Note: The recipe began with one from the book Jerusalem by Yotam Ottolenghi and Sami Tamimi. Yotam is Jewish; Sami Palestinian – there is heritage and fusion throughout their book (if only Israel, Gaza and West Bank boasted this kind of peace). The couscous comes from Sami’s family. Here it is scaled up to give enough for leftovers, and also slightly simplified in ingredients and method.
3 tablespoons extra-virgin olive oil
2 onions, finely chopped, or 2 large leeks, finely sliced
800 g tinned diced tomatoes
2 teaspoons salt
2 teaspoons sugar
2 cups couscous
60 g butter
black pepper
Heat the oil in a large saucepan over low–medium heat and add the onion or leek. Cook gently until soft and collapsed (about 15 minutes). If using leek, this may take a little longer.
Add the tomatoes, salt and sugar to the pan. Rinse out the tomato tin with a small splash of water and also add to the pan. Bring to the boil, then reduce the heat to medium and simmer for around 20 minutes, until the sauce is thick and no longer watery (it should look chunky with onion or leek).
While the sauce is cooking, put the couscous in a medium bowl and pour over 1 cup of boiling water. Quickly stir (the couscous will almost instantly absorb the water), then scrape down the sides of the bowl and put an upturned plate on top as a lid. Set aside.
When you are happy with the tomato sauce, turn off the heat and add the butter and plenty of black pepper. Stir until the butter has melted. Use a metal spoon to scrape the couscous into the pan, separating the grains. Stir the couscous into the tomato sauce until well combined. Flatten the surface of the couscous without compacting it down too much. Cover with a lid and return to low heat. Cook for about 10 minutes, or until there is lots of steam when you lift the lid. Allow to sit for 10 minutes before serving. There should be a gentle crust on the bottom of the pan.
Serves 6–8
Pan-fried kale, carrot and celery with FEnnel and currants
This Sicilian-style salad was concocted while on our holiday to Flinders Island, starting with a bunch of locally grown kale. I served it with tomato couscous and some abalone we caught (sliced finely, sauteed with garlic and finished with a squeeze of lemon). I’m sure this combination will never be repeated! But the salad is wonderful with many things and can be eaten hot or cold. The carrot and celery element is part soft, part crunchy with a beautiful nip of vinegar, and the red onion is just briefly cooked so it stays vibrant.
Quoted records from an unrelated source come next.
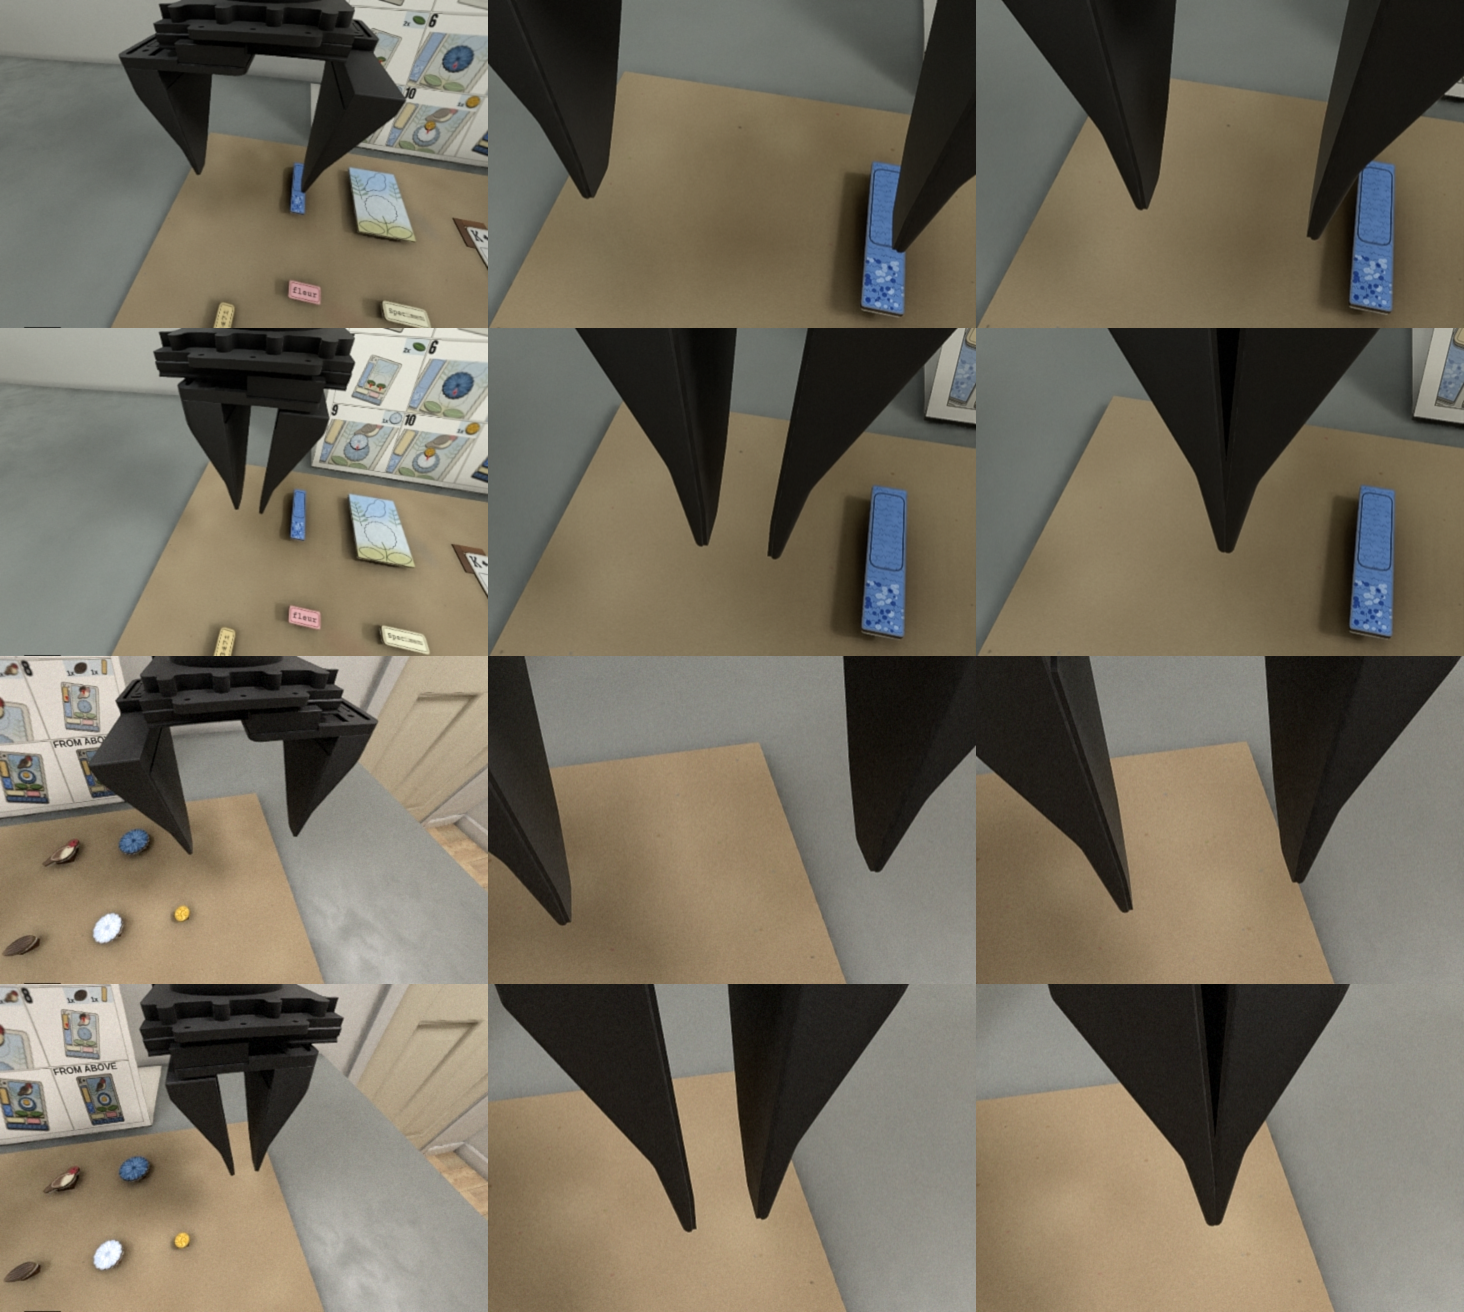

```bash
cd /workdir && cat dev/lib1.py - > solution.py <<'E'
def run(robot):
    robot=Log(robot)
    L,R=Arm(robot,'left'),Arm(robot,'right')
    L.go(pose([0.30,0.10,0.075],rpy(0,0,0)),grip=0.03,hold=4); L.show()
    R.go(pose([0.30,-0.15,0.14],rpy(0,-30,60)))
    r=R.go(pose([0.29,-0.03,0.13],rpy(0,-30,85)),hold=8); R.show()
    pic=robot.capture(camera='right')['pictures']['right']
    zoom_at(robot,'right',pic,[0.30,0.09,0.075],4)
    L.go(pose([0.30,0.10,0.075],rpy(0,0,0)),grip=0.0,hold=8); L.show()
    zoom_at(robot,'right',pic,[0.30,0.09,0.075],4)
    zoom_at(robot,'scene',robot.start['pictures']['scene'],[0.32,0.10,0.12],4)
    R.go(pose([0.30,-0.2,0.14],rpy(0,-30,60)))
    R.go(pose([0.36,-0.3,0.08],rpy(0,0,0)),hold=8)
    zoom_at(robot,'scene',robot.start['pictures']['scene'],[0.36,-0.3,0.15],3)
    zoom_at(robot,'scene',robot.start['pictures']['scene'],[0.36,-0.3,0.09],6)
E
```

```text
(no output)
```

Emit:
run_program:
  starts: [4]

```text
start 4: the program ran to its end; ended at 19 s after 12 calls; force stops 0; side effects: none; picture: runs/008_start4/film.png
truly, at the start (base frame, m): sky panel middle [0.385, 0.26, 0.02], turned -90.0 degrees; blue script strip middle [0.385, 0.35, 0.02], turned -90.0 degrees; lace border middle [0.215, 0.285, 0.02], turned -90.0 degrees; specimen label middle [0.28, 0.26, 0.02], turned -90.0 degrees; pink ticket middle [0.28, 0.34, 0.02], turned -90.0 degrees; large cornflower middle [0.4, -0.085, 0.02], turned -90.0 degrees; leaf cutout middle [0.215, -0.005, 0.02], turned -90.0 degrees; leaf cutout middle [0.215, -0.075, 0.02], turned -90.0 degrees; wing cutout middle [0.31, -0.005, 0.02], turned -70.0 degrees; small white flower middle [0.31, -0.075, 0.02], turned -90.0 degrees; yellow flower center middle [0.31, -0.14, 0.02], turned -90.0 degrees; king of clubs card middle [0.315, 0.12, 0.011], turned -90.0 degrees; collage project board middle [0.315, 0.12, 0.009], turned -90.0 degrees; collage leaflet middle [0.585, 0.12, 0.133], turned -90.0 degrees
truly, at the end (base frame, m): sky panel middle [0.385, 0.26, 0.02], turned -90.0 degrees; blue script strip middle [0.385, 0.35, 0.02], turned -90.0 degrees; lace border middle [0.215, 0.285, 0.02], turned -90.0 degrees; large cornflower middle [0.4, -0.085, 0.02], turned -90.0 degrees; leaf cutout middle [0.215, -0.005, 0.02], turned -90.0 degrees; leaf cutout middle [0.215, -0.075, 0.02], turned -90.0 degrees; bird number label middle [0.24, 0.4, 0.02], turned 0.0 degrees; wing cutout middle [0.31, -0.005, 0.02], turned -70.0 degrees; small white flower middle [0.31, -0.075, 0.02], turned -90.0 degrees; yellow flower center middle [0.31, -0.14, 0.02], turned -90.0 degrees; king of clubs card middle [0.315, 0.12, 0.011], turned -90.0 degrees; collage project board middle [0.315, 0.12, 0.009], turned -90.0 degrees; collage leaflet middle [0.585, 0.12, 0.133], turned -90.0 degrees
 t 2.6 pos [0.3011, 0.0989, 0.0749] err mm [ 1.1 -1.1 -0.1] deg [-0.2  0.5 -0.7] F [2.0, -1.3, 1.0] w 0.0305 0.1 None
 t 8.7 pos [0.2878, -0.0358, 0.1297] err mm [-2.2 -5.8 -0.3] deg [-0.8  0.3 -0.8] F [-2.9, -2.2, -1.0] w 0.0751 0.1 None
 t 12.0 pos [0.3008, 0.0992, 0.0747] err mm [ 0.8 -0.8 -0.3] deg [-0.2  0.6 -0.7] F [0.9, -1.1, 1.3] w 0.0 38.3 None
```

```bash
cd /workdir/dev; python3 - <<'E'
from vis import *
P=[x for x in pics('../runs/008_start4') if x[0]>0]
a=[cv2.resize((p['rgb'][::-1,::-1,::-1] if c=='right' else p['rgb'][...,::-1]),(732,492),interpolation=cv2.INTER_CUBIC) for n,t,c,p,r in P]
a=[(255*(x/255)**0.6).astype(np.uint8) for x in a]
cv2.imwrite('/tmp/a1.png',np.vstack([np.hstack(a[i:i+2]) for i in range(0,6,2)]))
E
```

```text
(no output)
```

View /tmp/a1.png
3 tablespoons extra-virgin olive oil
2 large celery stalks, sliced
1 large carrot, finely sliced
2 garlic cloves, finely sliced
1½ tablespoons red-wine or sherry vinegar
salt
1 bunch kale (any variety)
½ red onion, finely sliced
1 teaspoon fennel seeds
2 tablespoons currants
Heat a frying pan over medium heat and add half of the oil, plus the celery, carrot and garlic. Saute for 5 minutes, then tip into a salad bowl and mix in the vinegar and ½ teaspoon of salt.
Wash the kale and remove the tough lower stems of each leaf (you can either use a knife or your hand, depending what variety of kale you have. With Tuscan kale or cavolo nero, you have to cut out the stems, but for some curly varieties, you can just run your fingers down the stem to detatch the leaves). Roll the leaves up in a bundle and slice.
Reheat the frying pan and add the remaining oil. Add the kale and saute for a few minutes until wilted. Add the onion, fennel seeds, currants and ½ teaspoon of salt and keep cooking until the onion is still brightly coloured but just softened, entangled with the kale. Scrape into the bowl with the carrot and celery. Stir and adjust the seasoning as desired. Serve either hot or cold.